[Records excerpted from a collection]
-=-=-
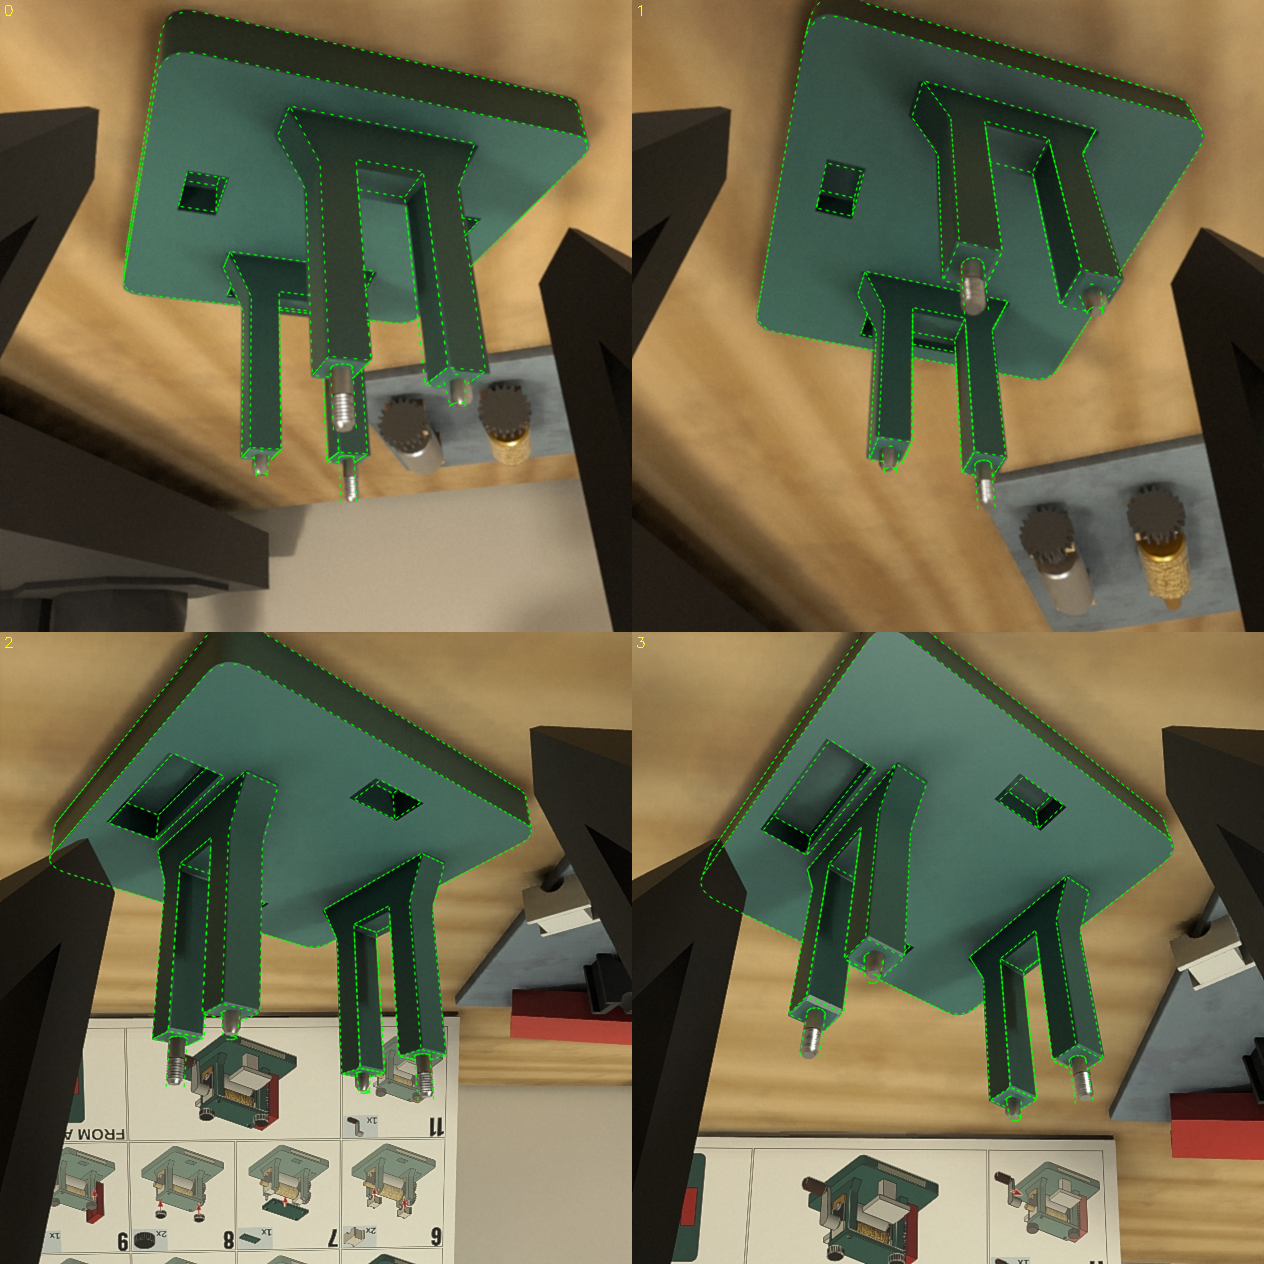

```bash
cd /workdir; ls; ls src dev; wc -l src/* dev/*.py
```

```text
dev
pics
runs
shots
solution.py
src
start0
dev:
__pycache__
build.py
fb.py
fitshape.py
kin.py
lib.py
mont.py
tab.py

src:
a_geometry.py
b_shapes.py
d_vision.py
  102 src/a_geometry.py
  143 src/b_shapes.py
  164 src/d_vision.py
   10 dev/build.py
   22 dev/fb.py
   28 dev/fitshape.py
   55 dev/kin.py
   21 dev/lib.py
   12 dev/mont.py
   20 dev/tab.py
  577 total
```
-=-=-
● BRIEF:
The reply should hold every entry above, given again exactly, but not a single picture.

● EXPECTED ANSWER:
```bash
cd /workdir; ls; ls src dev; wc -l src/* dev/*.py
```

```text
dev
pics
runs
shots
solution.py
src
start0
dev:
__pycache__
build.py
fb.py
fitshape.py
kin.py
lib.py
mont.py
tab.py

src:
a_geometry.py
b_shapes.py
d_vision.py
  102 src/a_geometry.py
  143 src/b_shapes.py
  164 src/d_vision.py
   10 dev/build.py
   22 dev/fb.py
   28 dev/fitshape.py
   55 dev/kin.py
   21 dev/lib.py
   12 dev/mont.py
   20 dev/tab.py
  577 total
```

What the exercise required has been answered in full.